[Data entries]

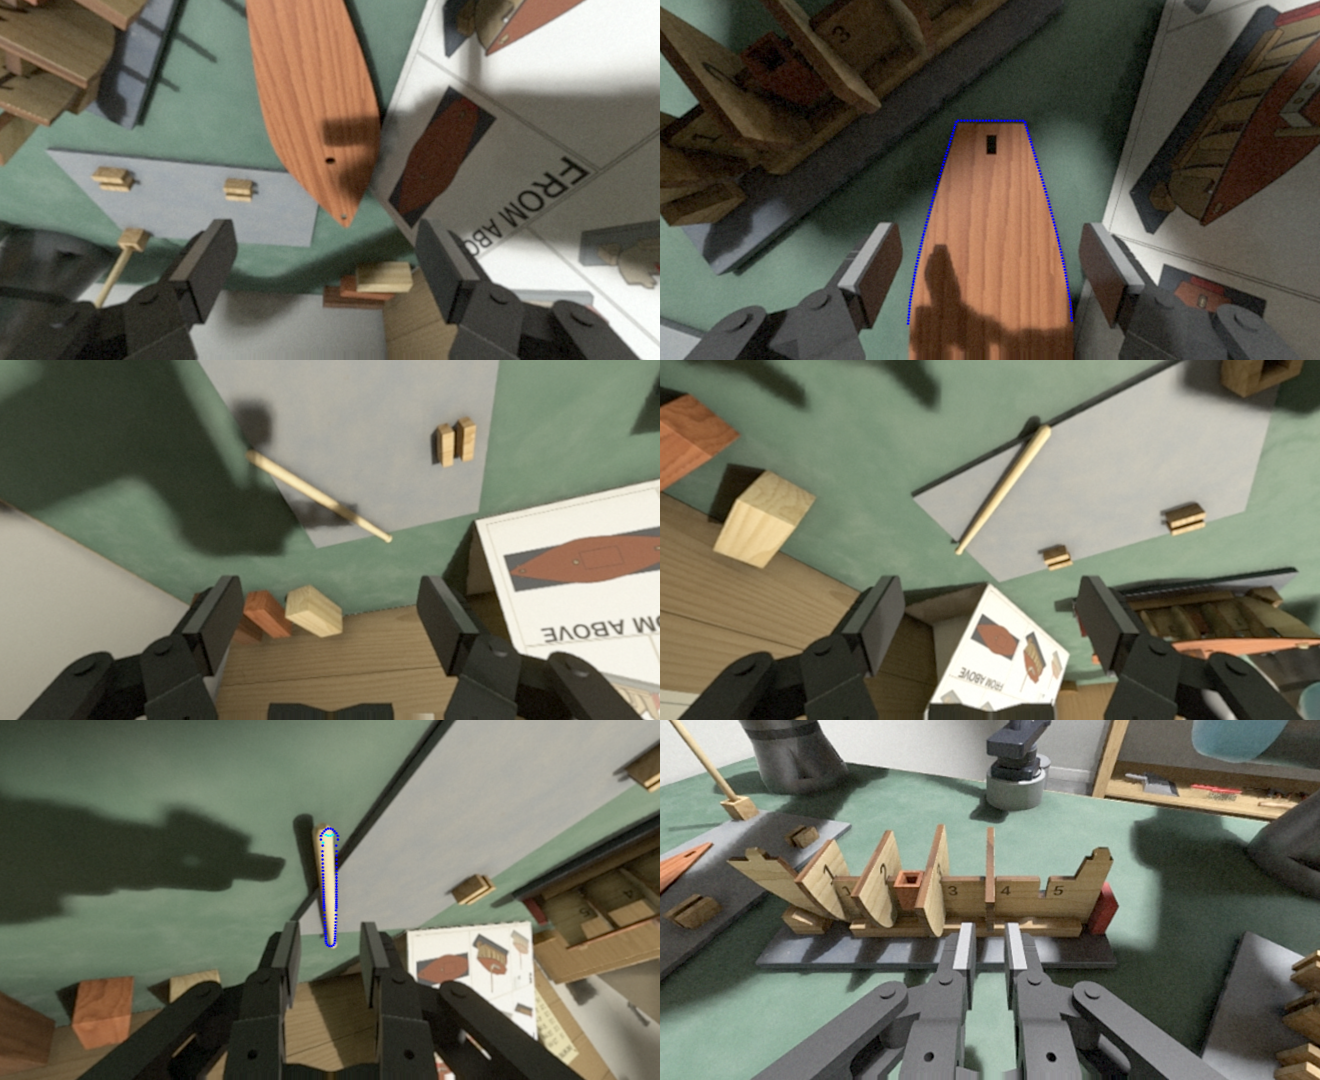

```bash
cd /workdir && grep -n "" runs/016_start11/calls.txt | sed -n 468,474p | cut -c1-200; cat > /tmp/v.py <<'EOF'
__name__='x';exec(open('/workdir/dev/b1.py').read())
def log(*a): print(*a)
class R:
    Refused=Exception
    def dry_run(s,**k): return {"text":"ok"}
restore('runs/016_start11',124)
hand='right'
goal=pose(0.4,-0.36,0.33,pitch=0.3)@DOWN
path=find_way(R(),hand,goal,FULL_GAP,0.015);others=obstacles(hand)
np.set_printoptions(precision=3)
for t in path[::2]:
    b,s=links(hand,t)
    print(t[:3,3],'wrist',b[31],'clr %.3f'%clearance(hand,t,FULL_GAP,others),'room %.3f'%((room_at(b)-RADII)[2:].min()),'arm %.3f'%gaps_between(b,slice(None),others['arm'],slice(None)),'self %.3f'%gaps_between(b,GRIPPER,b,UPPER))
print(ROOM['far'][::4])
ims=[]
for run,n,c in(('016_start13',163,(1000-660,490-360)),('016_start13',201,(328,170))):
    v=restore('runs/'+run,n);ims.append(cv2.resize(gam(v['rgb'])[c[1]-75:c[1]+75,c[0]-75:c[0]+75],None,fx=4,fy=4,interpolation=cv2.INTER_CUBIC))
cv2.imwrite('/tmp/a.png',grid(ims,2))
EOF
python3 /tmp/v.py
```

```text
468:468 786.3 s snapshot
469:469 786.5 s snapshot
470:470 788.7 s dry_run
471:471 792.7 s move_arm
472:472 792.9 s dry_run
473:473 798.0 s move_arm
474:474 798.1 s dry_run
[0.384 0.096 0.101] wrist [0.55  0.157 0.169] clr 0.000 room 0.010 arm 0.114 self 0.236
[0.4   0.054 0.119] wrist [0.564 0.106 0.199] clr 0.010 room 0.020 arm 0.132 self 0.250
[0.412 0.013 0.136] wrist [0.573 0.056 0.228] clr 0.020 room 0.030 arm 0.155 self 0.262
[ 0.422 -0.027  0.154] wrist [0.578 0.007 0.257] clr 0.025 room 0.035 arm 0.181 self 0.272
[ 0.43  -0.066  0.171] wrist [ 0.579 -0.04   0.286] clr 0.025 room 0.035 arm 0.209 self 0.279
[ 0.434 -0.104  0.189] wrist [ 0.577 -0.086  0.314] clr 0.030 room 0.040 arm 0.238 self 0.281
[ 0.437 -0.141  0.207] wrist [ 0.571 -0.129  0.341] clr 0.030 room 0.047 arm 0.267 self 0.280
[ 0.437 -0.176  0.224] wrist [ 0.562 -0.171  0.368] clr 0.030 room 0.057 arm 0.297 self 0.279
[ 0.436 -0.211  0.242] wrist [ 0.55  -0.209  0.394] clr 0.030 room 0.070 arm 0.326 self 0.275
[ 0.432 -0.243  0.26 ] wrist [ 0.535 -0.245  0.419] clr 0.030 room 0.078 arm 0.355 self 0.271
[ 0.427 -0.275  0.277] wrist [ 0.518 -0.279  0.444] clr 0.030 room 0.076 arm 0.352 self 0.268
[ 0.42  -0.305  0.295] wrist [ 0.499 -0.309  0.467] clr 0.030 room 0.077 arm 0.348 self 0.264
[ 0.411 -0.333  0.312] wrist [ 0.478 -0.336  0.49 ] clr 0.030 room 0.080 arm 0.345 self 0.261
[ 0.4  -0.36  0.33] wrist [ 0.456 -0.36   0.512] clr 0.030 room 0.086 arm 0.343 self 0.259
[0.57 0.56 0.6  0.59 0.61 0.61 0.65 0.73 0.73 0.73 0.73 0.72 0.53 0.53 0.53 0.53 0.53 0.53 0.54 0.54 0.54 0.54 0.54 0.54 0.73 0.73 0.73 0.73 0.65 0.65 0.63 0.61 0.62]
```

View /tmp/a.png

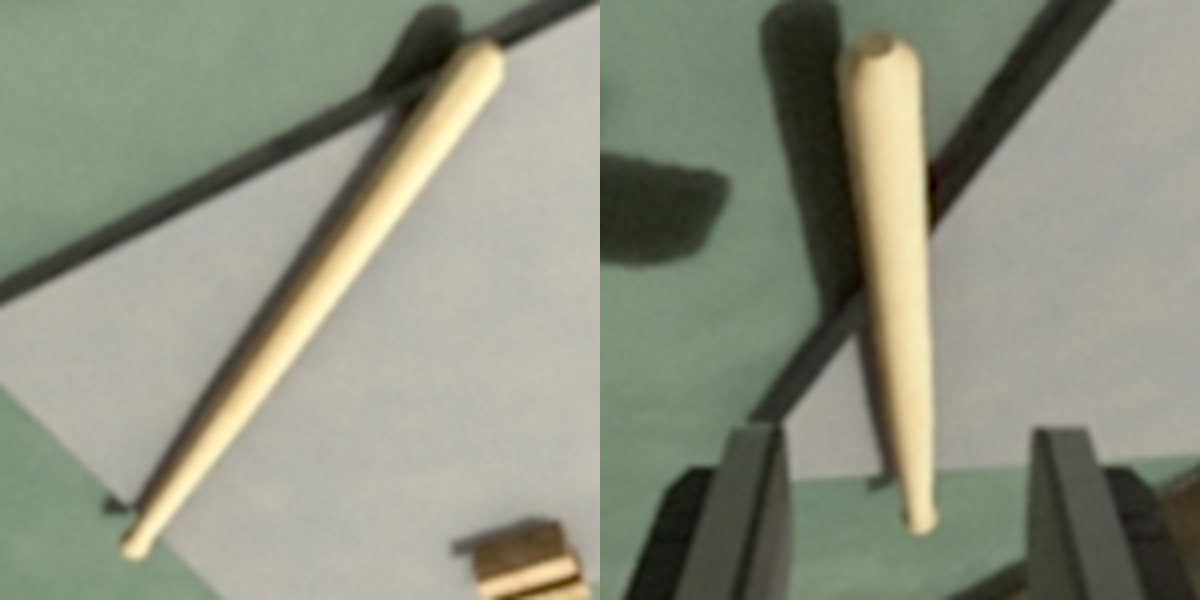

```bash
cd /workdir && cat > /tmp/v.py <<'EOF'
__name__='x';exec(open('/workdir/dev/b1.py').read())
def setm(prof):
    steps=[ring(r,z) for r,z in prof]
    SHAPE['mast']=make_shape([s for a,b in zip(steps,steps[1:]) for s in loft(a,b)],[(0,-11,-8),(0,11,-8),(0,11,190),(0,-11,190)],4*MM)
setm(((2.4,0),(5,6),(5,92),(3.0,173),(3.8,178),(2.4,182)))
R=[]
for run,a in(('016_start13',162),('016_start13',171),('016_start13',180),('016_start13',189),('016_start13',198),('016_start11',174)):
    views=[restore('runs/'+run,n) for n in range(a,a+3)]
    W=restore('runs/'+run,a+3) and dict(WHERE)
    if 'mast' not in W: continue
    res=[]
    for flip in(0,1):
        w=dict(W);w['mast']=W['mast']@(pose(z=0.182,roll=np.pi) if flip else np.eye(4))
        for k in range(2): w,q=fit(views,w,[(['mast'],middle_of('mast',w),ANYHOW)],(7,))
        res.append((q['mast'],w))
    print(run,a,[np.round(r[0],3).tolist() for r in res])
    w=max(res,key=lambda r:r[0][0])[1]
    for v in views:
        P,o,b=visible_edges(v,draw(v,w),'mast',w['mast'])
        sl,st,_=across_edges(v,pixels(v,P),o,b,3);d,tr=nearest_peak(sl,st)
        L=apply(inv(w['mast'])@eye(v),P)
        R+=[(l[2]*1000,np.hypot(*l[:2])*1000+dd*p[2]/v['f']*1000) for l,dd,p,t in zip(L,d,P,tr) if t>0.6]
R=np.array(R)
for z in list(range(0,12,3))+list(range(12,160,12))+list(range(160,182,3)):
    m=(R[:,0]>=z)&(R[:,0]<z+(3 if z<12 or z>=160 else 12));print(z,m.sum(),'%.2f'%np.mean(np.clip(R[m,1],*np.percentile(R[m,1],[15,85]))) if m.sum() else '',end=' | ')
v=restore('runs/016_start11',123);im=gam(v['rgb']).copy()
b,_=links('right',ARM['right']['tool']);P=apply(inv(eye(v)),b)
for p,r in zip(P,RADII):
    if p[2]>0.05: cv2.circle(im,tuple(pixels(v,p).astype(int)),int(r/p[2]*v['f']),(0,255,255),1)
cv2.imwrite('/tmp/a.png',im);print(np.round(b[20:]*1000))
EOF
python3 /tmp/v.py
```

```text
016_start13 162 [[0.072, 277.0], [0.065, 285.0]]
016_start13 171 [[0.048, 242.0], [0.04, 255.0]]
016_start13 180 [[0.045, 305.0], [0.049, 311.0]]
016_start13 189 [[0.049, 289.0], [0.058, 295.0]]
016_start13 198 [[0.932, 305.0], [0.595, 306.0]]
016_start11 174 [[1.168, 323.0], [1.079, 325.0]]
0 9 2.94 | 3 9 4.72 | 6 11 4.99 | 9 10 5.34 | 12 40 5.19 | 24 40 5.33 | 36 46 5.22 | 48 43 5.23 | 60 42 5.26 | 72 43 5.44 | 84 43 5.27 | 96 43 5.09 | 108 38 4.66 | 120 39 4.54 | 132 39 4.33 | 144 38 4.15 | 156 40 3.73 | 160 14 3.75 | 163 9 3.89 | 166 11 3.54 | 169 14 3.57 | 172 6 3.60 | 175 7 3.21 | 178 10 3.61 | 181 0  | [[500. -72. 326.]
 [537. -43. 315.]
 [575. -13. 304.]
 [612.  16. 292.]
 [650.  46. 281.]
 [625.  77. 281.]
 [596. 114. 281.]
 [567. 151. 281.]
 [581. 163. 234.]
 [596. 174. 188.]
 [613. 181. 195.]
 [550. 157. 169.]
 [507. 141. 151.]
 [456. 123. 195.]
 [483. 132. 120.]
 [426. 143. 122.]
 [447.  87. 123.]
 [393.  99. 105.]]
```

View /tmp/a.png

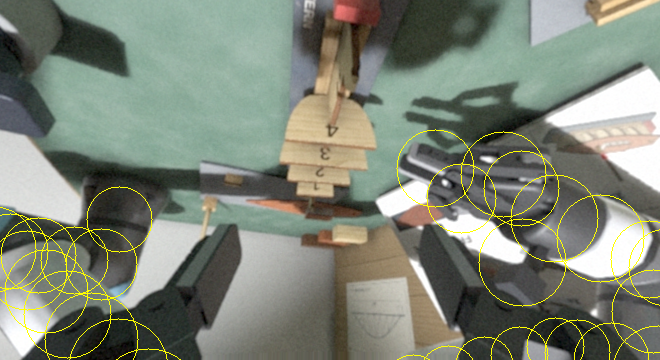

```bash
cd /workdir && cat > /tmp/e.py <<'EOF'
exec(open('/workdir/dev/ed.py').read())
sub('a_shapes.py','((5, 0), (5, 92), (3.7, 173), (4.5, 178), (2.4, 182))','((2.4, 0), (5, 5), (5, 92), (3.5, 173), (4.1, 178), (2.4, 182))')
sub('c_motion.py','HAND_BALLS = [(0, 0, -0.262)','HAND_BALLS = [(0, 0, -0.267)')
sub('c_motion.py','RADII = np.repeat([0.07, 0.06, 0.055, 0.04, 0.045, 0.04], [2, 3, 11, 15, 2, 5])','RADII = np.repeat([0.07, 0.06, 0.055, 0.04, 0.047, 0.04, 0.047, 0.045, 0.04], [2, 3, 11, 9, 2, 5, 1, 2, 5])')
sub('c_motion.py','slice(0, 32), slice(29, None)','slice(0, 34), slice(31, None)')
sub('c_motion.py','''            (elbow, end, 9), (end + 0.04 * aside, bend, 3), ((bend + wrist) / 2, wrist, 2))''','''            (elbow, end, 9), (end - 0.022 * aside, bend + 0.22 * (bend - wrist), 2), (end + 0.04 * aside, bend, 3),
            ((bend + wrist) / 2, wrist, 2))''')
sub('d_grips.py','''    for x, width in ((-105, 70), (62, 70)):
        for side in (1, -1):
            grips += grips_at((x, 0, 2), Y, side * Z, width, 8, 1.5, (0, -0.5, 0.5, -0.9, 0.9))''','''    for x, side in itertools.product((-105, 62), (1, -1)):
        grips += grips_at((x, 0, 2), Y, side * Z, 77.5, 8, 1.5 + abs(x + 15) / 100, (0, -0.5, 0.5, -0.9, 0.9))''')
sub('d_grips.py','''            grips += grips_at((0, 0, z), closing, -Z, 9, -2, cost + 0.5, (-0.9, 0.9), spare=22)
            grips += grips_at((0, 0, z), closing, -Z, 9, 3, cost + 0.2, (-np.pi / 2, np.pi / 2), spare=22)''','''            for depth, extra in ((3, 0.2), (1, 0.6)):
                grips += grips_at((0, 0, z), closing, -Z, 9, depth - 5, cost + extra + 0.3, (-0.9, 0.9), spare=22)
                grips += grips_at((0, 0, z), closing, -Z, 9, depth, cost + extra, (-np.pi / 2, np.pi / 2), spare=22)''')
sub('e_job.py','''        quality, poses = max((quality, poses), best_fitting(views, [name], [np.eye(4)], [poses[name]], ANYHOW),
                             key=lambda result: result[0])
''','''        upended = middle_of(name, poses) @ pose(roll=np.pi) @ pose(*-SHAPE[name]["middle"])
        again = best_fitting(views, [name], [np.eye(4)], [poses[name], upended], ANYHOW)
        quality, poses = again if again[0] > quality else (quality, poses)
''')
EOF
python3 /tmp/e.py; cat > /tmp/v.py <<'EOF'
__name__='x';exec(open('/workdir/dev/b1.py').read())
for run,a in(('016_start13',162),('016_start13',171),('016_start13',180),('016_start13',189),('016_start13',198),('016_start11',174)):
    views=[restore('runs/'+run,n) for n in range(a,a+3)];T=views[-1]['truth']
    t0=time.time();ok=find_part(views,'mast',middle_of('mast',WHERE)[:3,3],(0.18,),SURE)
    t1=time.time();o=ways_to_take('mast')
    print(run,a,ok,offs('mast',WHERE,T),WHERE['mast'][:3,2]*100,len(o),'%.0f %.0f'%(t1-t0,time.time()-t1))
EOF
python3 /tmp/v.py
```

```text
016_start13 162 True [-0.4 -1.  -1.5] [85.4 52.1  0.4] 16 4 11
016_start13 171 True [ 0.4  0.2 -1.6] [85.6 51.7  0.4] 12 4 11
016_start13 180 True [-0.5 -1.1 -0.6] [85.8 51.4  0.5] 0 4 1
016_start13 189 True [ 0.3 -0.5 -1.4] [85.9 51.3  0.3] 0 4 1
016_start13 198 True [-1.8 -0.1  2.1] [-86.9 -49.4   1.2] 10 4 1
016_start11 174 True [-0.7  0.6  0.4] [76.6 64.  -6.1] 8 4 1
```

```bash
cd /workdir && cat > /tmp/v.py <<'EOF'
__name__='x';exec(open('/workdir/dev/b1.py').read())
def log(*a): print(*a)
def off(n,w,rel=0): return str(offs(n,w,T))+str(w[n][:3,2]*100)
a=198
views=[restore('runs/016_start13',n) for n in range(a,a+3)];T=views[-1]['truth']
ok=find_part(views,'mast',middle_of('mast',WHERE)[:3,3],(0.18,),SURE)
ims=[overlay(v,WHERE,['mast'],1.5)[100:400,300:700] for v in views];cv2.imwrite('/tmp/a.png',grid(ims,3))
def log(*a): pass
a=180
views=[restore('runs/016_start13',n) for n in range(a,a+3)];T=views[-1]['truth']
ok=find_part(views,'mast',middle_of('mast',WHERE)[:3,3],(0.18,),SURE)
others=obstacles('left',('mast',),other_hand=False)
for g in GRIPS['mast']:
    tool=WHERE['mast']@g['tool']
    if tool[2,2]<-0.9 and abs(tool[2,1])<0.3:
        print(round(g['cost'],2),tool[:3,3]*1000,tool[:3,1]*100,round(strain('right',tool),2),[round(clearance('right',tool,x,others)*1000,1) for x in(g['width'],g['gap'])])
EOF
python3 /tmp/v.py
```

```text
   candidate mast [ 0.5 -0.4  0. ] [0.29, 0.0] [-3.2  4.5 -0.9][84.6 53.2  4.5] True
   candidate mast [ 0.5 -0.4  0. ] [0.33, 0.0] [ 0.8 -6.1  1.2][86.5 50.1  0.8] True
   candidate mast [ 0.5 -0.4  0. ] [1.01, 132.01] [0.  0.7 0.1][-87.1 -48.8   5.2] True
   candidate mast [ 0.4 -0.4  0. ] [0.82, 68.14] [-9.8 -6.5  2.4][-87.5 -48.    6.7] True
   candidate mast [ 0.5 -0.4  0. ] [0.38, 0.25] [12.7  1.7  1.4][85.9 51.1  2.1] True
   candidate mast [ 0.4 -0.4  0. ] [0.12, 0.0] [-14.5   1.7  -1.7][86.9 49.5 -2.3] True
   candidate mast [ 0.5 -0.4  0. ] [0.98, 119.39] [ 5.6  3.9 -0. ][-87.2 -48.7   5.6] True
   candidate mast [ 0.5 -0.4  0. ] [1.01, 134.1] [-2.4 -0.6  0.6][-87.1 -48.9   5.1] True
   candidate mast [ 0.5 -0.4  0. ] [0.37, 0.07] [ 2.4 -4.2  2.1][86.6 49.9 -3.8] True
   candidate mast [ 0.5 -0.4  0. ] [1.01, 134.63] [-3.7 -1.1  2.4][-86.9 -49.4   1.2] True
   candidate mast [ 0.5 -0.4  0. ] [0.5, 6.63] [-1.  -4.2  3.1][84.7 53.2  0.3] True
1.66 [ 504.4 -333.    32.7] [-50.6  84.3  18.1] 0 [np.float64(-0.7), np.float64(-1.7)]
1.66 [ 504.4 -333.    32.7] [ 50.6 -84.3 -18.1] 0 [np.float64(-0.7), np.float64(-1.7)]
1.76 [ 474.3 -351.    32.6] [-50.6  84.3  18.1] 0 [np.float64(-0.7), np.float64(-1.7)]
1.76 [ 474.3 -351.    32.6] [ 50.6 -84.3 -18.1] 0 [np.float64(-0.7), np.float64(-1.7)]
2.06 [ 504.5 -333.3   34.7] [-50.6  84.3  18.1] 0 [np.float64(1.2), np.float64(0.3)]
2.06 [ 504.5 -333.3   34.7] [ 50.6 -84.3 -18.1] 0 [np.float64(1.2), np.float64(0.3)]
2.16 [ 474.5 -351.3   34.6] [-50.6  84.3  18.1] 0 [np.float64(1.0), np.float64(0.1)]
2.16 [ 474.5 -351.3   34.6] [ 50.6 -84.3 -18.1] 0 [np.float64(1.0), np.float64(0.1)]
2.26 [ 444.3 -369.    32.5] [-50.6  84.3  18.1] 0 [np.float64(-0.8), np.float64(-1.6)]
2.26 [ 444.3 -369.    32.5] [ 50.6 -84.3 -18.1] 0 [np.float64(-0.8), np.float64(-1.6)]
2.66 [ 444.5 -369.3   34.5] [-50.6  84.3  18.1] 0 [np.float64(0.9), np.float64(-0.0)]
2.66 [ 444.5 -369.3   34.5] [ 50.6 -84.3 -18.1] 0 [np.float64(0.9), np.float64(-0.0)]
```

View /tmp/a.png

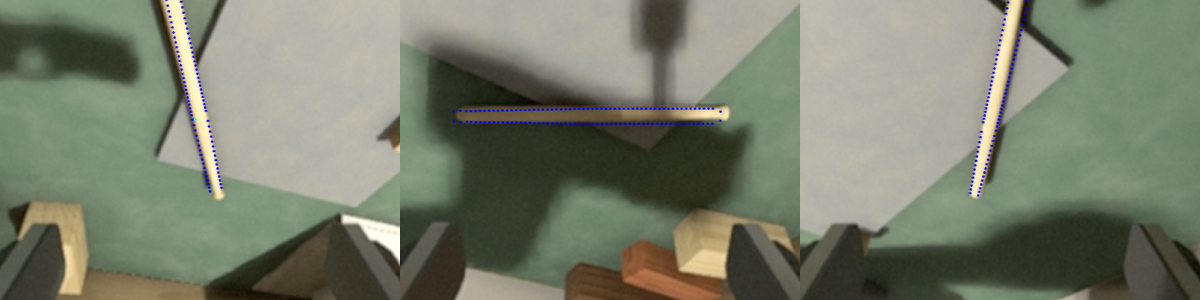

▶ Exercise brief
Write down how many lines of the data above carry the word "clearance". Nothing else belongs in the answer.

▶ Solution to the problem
2